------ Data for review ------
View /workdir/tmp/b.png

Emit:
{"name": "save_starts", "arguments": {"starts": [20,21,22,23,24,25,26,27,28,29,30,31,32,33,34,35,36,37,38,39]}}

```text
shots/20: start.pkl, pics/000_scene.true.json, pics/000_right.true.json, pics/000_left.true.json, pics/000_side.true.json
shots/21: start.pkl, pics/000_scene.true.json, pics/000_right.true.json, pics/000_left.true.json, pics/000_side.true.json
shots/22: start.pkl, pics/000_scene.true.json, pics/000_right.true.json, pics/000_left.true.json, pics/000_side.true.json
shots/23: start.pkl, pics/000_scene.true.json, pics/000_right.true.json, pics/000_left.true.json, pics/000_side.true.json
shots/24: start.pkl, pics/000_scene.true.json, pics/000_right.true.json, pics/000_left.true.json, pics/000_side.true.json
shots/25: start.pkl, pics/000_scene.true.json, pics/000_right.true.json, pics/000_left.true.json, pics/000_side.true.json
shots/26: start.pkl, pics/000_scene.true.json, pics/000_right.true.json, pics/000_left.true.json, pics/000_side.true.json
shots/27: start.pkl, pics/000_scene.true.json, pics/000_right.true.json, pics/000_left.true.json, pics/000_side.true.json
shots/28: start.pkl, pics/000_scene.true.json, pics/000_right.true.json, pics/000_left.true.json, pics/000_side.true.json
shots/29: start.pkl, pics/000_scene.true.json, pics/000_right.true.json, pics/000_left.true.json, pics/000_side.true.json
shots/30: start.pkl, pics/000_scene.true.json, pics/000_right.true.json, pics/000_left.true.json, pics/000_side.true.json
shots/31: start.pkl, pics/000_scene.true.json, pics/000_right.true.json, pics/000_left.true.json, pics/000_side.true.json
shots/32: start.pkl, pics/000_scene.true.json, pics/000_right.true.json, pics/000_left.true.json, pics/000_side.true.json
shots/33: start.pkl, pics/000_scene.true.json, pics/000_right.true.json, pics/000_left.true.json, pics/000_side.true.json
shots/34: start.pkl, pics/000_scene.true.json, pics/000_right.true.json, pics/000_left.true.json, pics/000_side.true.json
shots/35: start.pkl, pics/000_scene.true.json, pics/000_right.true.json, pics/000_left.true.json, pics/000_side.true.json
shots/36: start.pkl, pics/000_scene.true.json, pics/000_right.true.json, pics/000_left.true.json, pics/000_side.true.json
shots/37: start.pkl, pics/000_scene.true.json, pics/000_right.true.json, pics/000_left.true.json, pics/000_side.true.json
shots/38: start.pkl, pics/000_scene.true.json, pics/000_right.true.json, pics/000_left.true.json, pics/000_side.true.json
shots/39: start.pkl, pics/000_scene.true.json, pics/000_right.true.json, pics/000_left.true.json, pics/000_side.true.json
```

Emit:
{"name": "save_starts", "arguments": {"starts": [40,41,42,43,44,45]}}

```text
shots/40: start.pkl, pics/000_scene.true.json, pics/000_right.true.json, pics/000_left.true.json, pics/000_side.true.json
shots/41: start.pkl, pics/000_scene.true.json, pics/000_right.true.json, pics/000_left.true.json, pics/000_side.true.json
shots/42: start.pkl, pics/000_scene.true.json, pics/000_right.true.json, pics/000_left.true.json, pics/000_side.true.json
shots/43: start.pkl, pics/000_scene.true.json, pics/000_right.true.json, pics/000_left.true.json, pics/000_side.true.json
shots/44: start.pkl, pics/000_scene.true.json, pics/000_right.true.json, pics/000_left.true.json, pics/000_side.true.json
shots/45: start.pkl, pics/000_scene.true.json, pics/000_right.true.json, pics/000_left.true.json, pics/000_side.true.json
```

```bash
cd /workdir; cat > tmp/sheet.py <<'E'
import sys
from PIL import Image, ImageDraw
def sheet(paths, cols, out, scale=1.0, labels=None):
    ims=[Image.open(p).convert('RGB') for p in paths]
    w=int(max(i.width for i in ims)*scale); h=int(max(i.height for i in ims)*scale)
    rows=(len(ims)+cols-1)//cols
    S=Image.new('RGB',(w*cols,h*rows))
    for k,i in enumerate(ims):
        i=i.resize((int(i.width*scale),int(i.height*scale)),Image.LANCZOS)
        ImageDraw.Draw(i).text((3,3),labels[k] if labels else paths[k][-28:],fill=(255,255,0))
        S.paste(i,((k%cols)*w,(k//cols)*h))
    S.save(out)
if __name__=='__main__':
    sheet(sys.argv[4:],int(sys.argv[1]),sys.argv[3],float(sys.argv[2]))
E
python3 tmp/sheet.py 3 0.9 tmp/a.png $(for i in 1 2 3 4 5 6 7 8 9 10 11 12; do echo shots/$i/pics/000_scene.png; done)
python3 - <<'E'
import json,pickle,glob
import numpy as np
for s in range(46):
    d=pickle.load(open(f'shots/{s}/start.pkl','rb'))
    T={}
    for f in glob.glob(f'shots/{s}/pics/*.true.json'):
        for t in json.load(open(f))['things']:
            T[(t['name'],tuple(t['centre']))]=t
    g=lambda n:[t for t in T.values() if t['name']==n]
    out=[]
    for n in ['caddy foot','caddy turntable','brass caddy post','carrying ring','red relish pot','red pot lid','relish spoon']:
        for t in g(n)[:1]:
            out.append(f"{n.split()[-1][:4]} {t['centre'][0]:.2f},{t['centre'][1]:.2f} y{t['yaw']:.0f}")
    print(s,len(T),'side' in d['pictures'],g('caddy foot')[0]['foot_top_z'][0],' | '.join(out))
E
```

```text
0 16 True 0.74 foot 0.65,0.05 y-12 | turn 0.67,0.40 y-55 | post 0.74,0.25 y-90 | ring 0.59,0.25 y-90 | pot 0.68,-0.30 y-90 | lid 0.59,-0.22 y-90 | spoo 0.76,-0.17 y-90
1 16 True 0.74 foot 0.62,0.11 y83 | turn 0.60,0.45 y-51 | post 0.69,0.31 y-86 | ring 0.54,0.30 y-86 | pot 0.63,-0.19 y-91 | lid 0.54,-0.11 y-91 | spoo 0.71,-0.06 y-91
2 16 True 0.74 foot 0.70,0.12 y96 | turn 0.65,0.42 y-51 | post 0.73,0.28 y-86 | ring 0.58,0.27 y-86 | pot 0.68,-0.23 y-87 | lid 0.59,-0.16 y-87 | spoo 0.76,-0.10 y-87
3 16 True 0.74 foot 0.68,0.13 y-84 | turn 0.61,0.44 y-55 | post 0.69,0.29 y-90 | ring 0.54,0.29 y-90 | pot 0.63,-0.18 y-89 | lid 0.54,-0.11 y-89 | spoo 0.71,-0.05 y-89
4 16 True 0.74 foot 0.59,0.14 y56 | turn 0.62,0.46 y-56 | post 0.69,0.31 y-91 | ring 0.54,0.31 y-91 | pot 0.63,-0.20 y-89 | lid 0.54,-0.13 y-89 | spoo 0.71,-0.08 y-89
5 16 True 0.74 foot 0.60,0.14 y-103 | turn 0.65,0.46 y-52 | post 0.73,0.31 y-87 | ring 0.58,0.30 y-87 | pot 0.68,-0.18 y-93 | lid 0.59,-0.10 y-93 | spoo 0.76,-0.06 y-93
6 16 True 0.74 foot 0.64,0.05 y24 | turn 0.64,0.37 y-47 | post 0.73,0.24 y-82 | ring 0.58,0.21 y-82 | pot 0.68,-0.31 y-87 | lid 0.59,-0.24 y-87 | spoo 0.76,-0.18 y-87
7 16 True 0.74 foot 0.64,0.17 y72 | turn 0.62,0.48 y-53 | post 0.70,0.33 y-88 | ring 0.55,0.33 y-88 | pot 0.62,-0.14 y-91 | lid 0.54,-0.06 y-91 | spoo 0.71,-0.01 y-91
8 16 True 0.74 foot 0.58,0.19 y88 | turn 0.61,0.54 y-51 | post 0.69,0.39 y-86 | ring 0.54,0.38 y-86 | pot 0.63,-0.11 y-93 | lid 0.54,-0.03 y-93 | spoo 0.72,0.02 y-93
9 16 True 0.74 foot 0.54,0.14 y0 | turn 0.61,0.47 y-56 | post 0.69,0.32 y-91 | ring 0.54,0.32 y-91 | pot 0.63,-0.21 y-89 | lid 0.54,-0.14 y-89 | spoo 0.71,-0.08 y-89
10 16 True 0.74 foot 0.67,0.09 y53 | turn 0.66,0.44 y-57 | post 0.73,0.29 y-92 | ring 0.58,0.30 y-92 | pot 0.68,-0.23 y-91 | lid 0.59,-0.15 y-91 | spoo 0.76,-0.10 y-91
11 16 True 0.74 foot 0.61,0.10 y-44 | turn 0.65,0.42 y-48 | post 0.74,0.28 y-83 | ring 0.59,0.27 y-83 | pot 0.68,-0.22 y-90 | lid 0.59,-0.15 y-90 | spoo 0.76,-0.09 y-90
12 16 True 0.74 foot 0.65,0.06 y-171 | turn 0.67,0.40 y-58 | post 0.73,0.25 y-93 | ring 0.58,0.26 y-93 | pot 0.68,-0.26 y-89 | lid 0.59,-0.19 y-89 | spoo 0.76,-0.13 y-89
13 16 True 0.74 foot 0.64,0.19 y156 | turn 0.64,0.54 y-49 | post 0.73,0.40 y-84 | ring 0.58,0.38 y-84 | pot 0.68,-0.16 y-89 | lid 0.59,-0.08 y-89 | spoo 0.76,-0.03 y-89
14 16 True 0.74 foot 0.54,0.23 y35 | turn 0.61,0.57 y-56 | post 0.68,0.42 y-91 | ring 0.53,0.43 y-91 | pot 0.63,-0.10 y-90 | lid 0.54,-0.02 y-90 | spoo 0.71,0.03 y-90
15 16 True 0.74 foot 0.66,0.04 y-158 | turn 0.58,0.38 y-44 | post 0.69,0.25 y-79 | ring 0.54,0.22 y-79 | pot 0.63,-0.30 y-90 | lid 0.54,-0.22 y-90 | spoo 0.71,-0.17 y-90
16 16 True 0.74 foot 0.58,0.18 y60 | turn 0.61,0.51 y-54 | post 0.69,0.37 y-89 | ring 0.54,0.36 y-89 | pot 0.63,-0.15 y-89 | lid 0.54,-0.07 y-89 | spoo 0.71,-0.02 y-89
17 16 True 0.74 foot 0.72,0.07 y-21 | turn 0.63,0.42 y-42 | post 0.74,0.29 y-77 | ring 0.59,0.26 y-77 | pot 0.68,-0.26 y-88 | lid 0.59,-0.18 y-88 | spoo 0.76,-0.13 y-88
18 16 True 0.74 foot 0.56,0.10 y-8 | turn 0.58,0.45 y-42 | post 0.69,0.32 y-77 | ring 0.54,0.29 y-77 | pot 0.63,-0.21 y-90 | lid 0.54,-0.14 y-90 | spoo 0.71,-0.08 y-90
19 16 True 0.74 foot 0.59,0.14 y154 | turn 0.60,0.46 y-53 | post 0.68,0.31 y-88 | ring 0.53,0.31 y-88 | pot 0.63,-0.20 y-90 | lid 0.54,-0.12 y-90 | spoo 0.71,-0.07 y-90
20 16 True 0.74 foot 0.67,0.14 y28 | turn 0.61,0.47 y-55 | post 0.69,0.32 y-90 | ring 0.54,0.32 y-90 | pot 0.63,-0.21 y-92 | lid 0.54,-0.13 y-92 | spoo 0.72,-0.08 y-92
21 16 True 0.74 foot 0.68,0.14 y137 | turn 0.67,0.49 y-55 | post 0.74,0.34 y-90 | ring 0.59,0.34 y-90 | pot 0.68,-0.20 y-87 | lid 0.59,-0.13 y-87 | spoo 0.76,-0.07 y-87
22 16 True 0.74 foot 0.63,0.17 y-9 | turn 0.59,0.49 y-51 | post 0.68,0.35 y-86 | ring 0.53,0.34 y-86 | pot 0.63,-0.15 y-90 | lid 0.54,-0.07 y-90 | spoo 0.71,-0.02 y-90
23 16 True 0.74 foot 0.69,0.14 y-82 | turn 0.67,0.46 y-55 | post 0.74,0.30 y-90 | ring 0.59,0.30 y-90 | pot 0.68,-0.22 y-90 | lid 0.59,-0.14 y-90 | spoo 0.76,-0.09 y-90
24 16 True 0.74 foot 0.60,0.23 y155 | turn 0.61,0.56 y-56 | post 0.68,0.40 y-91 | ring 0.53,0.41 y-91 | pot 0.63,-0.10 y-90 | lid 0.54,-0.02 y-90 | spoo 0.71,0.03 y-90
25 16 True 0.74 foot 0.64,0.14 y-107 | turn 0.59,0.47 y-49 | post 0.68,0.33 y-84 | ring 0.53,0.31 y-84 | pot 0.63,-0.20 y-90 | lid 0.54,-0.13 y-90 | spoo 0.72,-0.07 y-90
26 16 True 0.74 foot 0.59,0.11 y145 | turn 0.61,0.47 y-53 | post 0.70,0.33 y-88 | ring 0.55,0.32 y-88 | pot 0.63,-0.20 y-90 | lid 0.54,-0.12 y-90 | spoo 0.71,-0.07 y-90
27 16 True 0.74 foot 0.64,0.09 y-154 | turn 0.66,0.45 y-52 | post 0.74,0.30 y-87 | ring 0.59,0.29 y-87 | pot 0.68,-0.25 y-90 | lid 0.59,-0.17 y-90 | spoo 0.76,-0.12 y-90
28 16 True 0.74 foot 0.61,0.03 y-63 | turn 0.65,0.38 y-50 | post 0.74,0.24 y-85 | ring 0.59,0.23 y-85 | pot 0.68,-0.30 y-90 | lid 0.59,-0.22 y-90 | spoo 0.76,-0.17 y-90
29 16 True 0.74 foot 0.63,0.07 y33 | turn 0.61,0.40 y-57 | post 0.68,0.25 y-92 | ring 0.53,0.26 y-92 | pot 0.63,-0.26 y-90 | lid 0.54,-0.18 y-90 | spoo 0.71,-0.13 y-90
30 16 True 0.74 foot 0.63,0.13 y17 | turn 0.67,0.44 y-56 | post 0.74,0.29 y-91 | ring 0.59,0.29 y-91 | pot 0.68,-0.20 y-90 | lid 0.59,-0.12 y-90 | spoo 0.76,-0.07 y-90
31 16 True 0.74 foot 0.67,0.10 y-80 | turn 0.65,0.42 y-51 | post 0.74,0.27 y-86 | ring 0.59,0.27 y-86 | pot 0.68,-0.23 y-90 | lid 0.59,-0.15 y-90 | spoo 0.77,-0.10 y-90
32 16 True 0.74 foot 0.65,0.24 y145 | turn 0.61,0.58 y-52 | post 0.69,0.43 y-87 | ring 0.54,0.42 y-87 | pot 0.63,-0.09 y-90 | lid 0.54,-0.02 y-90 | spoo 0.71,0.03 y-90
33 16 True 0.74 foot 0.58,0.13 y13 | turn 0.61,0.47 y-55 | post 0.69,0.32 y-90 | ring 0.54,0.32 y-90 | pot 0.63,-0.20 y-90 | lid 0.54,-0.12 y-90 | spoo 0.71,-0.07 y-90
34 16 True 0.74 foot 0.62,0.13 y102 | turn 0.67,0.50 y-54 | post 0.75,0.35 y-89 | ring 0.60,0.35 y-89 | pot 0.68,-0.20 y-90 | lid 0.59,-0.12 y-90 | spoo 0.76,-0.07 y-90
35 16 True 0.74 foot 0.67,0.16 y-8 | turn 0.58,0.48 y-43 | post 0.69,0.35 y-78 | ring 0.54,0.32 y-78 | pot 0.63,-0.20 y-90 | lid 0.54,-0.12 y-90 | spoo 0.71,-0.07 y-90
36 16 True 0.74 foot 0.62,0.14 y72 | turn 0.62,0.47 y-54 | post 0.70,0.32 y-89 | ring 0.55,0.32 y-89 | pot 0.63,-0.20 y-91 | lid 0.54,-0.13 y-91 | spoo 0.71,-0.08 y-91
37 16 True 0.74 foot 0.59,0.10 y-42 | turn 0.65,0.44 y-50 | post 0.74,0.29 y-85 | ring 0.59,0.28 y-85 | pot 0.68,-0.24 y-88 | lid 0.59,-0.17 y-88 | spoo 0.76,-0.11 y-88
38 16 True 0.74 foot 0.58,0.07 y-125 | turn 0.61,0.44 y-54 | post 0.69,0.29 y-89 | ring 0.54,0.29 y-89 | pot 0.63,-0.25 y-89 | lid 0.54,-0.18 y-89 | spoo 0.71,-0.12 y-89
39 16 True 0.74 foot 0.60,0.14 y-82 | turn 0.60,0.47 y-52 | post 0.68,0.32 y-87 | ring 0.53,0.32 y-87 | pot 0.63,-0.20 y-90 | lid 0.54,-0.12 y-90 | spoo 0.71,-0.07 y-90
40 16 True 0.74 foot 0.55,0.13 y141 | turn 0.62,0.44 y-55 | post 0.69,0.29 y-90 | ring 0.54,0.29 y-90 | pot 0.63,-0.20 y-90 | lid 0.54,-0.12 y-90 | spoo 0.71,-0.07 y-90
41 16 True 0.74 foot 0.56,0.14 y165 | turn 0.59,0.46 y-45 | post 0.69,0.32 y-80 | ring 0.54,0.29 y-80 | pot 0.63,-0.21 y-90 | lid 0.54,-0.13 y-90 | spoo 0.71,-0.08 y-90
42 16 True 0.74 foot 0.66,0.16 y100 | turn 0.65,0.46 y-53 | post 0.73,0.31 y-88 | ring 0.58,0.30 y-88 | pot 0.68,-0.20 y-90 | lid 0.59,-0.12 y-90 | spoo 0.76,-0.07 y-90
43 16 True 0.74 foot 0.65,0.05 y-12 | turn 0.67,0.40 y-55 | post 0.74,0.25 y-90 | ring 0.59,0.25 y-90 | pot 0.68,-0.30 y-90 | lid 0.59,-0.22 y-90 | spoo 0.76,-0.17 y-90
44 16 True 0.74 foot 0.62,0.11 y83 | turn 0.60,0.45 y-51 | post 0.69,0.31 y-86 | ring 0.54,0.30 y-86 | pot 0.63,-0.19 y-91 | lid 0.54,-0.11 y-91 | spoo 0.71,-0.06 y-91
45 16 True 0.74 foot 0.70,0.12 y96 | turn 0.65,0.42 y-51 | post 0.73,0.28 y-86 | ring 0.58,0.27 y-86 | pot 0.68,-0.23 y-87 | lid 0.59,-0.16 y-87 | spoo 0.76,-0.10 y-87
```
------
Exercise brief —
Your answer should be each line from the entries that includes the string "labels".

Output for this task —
def sheet(paths, cols, out, scale=1.0, labels=None):
        ImageDraw.Draw(i).text((3,3),labels[k] if labels else paths[k][-28:],fill=(255,255,0))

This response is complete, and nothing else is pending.